As a filmmaker, he began with 1994’s Bosna!, a searing indictment of mostly Serb-driven genocide in the “Yugoslav Wars,” and the West’s foot-dragging intervention. He then made a first (and so far last) venture into narrative cinema with the starry 1997 La jour et la nuit, a pretentious boondoggle of legendary proportions. Since then, he’s stuck to documentaries, none of which have gotten much exposure here. None, that is, until The Will to See, which one French observer aptly dubbed “Moi, BHL, Saveur du Monde!” (“Me, BHL, Savior of the World!”)
Gratitude is due Levy’s tireless calling of international attention to various ignored or forgotten wars around the globe, where people are slaughtered out of religious fanaticism or simple lust for power. In archival footage here, we see him in 1971 Bangladesh, 1980 Cambodia, Rwanda, Afghanistan, Sudan, Darfur, et al. In the present tense, this new film (co-directed with Marc Roussel) shows him touring combat zones, massacre sites, and refugee camps in Nigeria, Kurdistan, Ukraine, Somalia, Libya, and more. COVID won’t stop his crusade—indeed he seems annoyed by the pandemic, and is never seen wearing a mask.
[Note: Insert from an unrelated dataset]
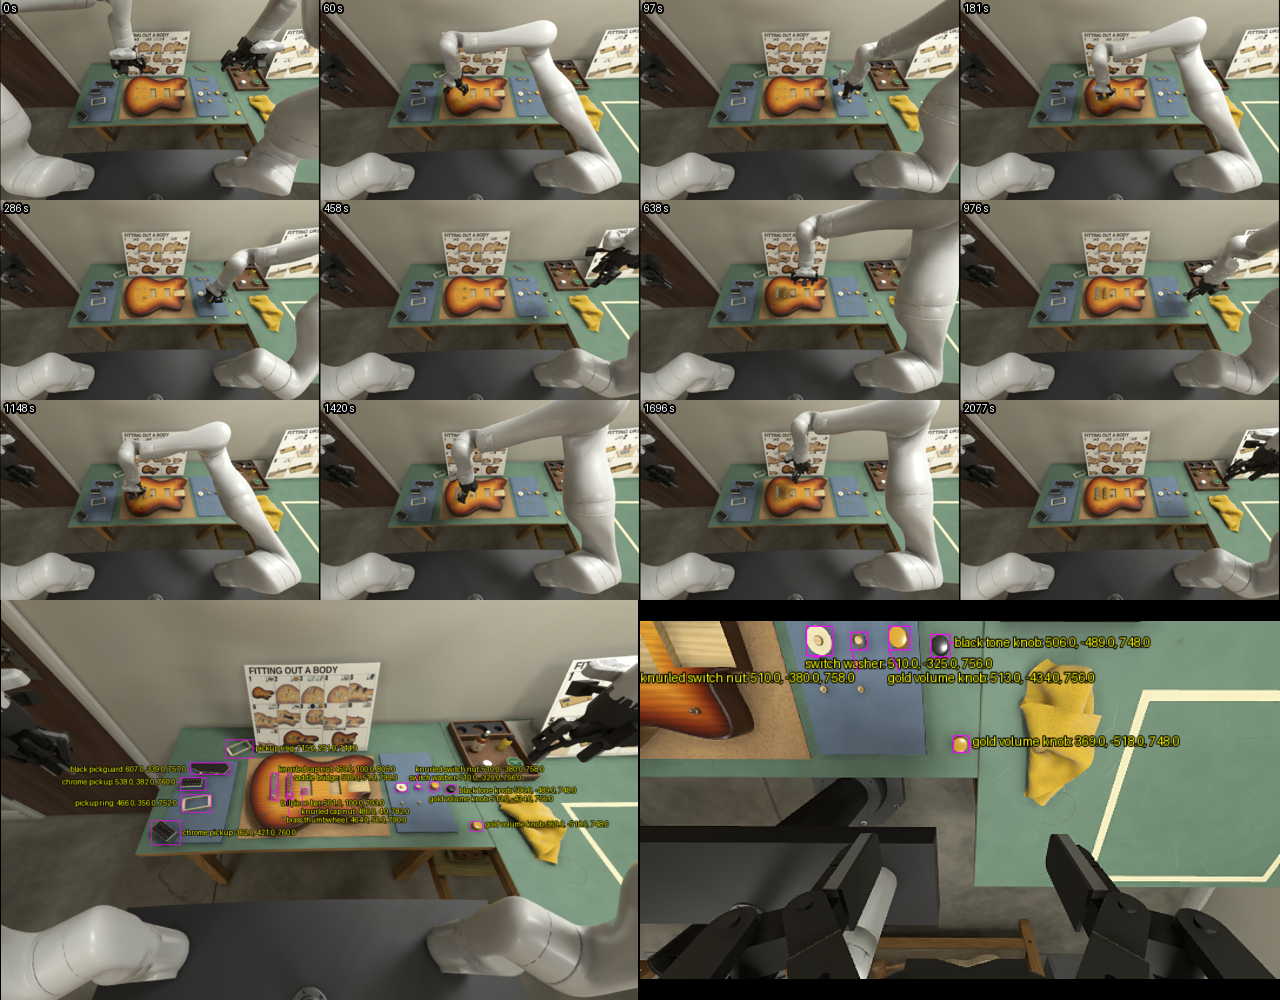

It adds up to what Levy describes in his incessant voiceover narration as “My tour of the world’s forgotten wars, which resembles a descent into Hell.” This ought to be sobering and chastening; one can hardly help but be moved by the victims filmed. But The Will to See eventually collapses under the weight of a colossus: Levy’s ego. The entire film becomes about him, resembling a giant testimonial dinner. He’s in nearly every shot, sometimes ludicrously so (shown rappelling a cliff-face alongside soldiers at age 73, etc.), forever hugging resistance leaders and rescued villagers, as if he were the one/only advocate for peace in a world of chaos.
Almost no one else gets to speak, and when they do, it’s only in conversation with our perpetually on-screen “star.” How much actual pull he has to problem-solve in diplomatic or other circles goes unaddressed. (The one time the UN is mentioned, it’s suggested he is doing their work for them.) But in any case, the endless, oblivious self-regard dominating this checklist of global injustices becomes truly embarrassing after a while. It’s one thing to be on a crusade; it’s another to appoint yourself Messiah, and make a film that’s like your own congratulatory ticker-tape parade. The Will To See opens at Opera Plaza Fri/29, BHL himself will be at Opera Plaza for a post-screening Q&A on Sun/1.